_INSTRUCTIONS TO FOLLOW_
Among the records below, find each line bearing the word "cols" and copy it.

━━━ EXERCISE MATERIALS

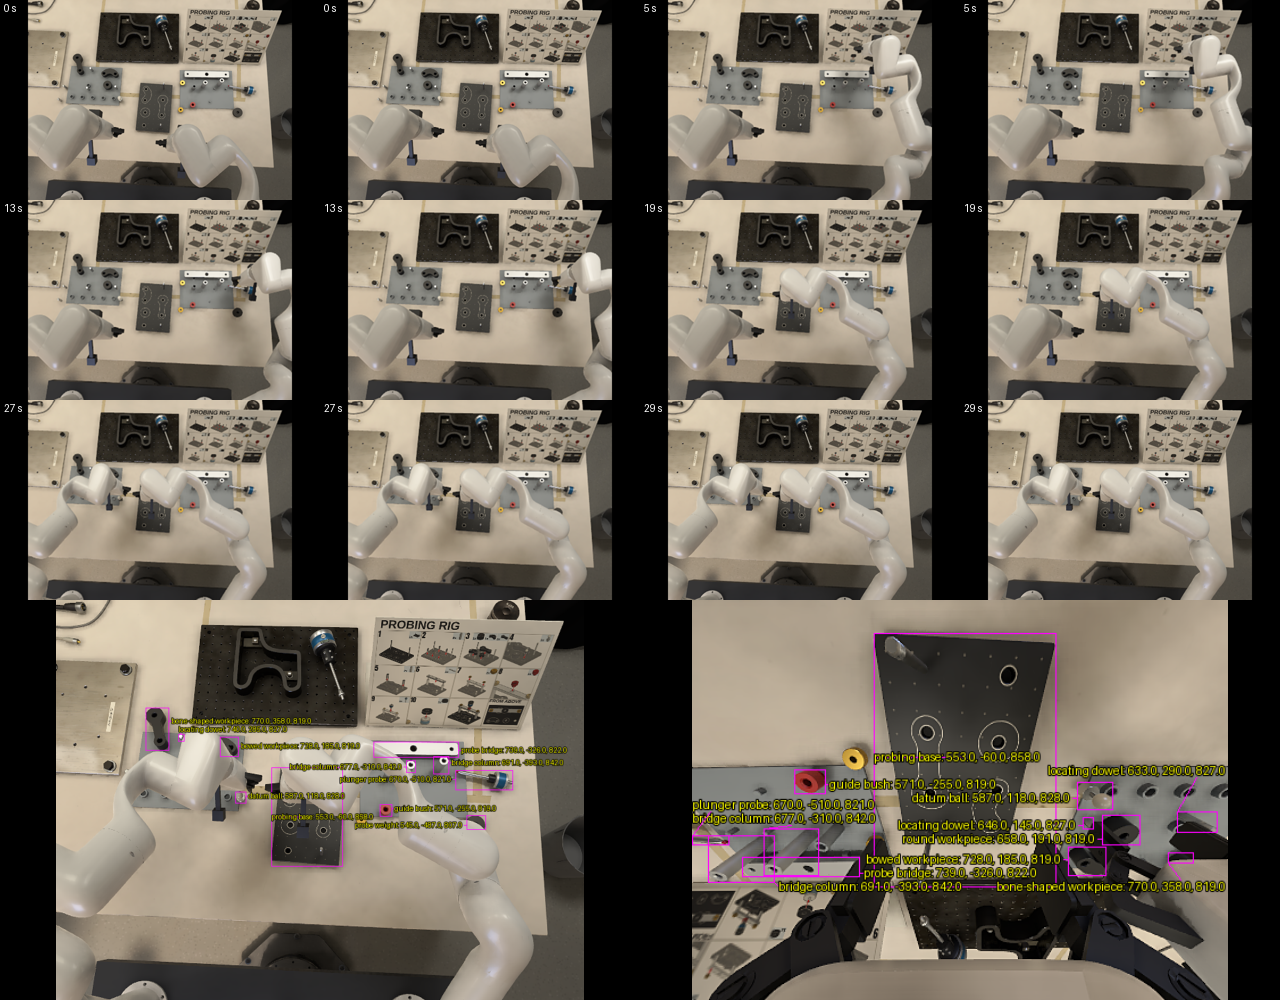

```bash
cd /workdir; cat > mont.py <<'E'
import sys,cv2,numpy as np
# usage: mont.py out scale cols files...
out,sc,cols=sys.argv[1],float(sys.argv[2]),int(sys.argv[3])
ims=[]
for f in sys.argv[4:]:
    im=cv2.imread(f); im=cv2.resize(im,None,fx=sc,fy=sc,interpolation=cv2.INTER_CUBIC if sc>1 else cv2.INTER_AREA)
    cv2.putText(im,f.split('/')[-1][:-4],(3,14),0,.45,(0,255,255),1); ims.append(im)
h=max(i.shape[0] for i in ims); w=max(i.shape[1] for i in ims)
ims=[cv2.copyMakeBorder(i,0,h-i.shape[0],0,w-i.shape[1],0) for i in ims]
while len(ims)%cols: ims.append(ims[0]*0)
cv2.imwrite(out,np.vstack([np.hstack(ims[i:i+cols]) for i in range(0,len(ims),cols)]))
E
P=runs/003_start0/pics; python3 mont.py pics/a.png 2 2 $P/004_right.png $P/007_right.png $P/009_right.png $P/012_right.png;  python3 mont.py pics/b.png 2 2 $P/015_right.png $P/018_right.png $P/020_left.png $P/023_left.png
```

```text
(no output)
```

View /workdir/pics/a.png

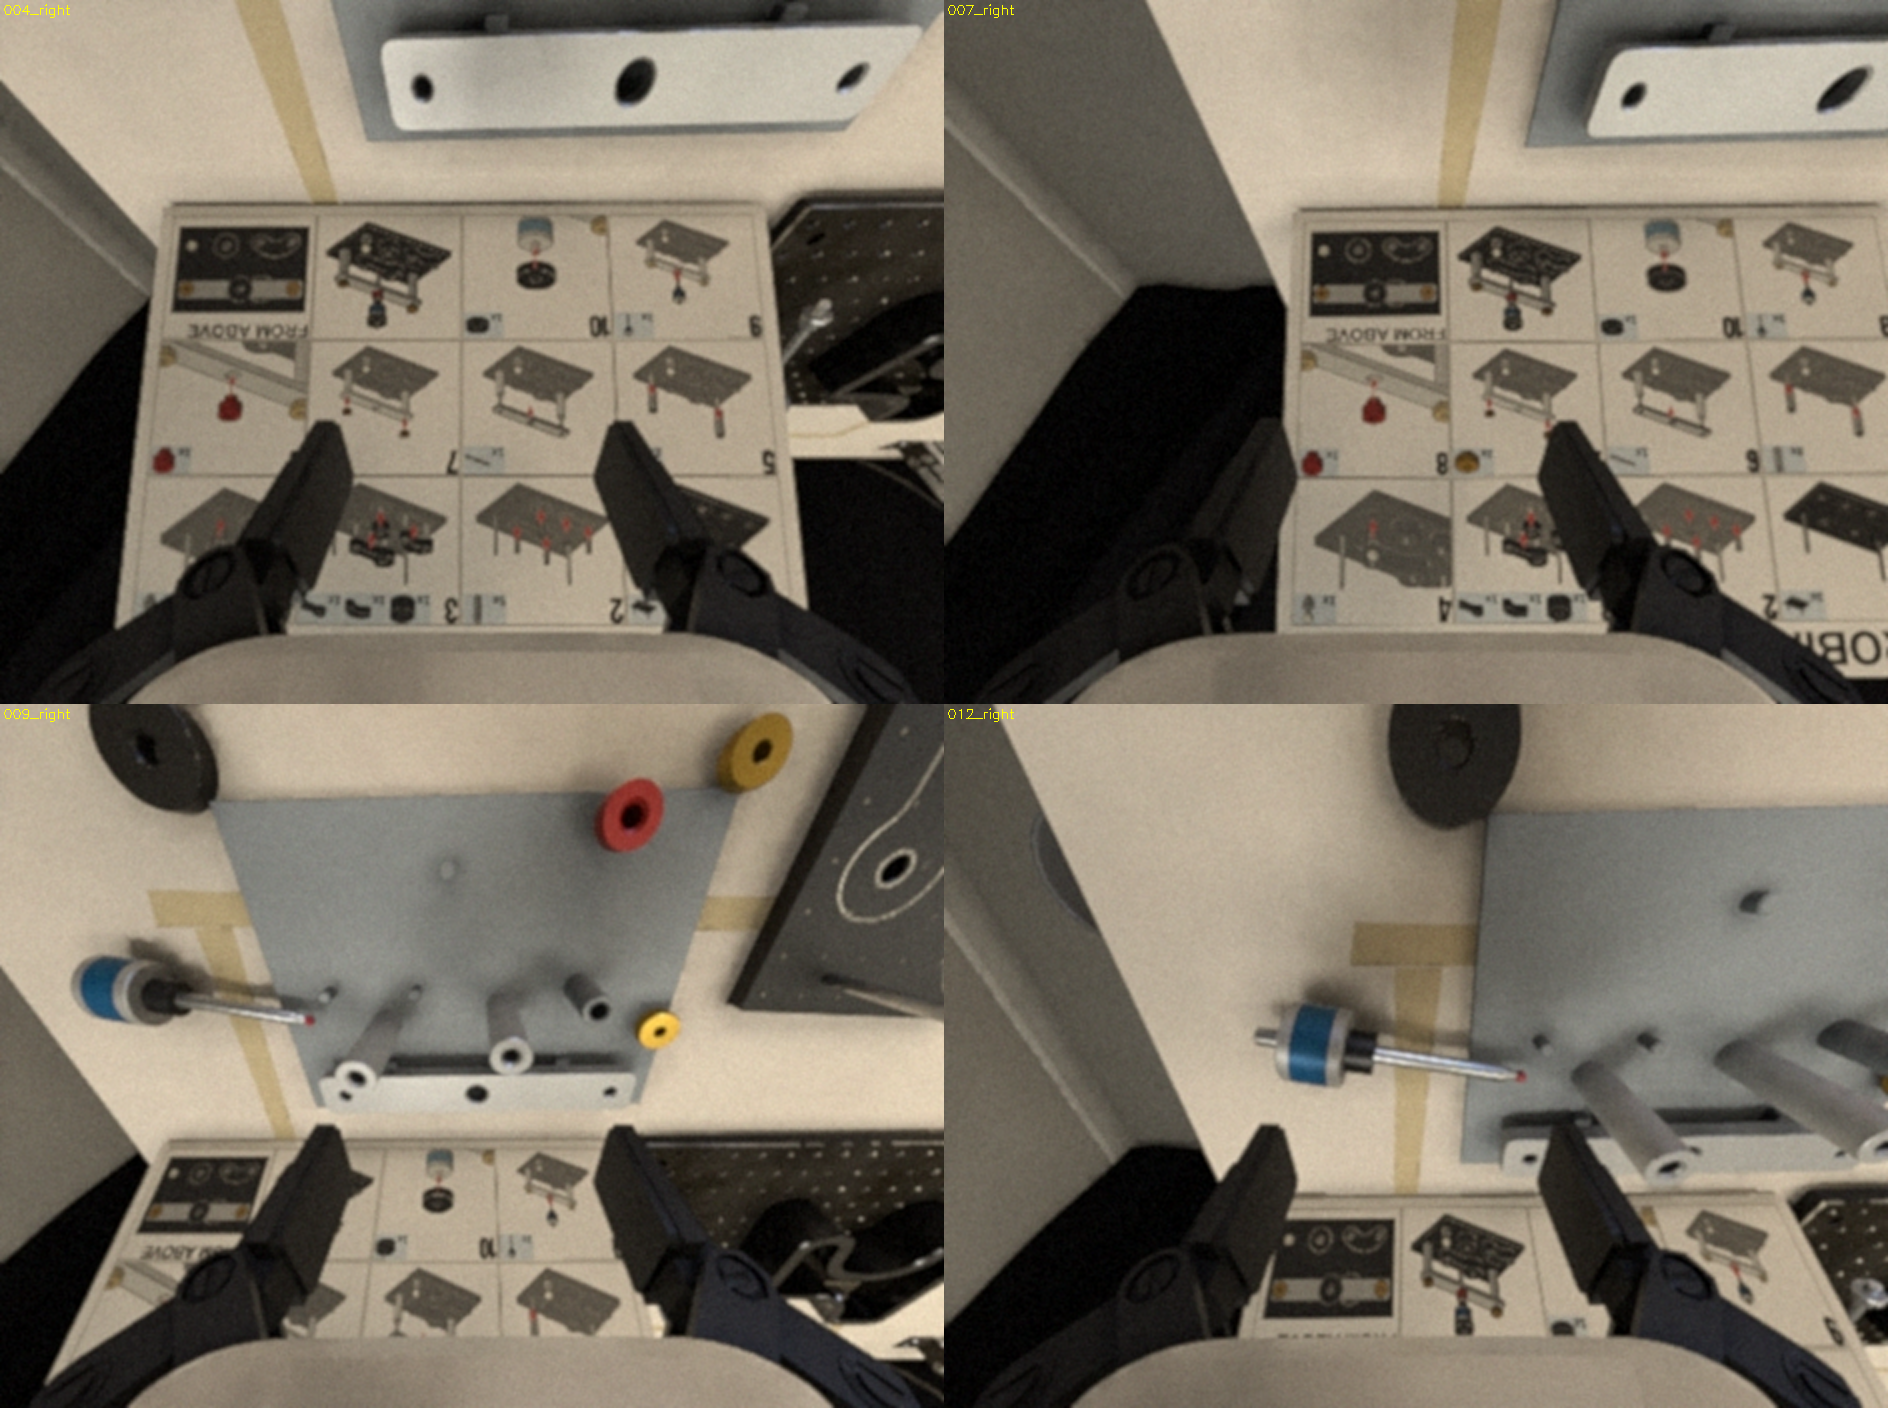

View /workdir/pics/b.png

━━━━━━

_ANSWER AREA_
# usage: mont.py out scale cols files...
out,sc,cols=sys.argv[1],float(sys.argv[2]),int(sys.argv[3])
while len(ims)%cols: ims.append(ims[0]*0)
cv2.imwrite(out,np.vstack([np.hstack(ims[i:i+cols]) for i in range(0,len(ims),cols)]))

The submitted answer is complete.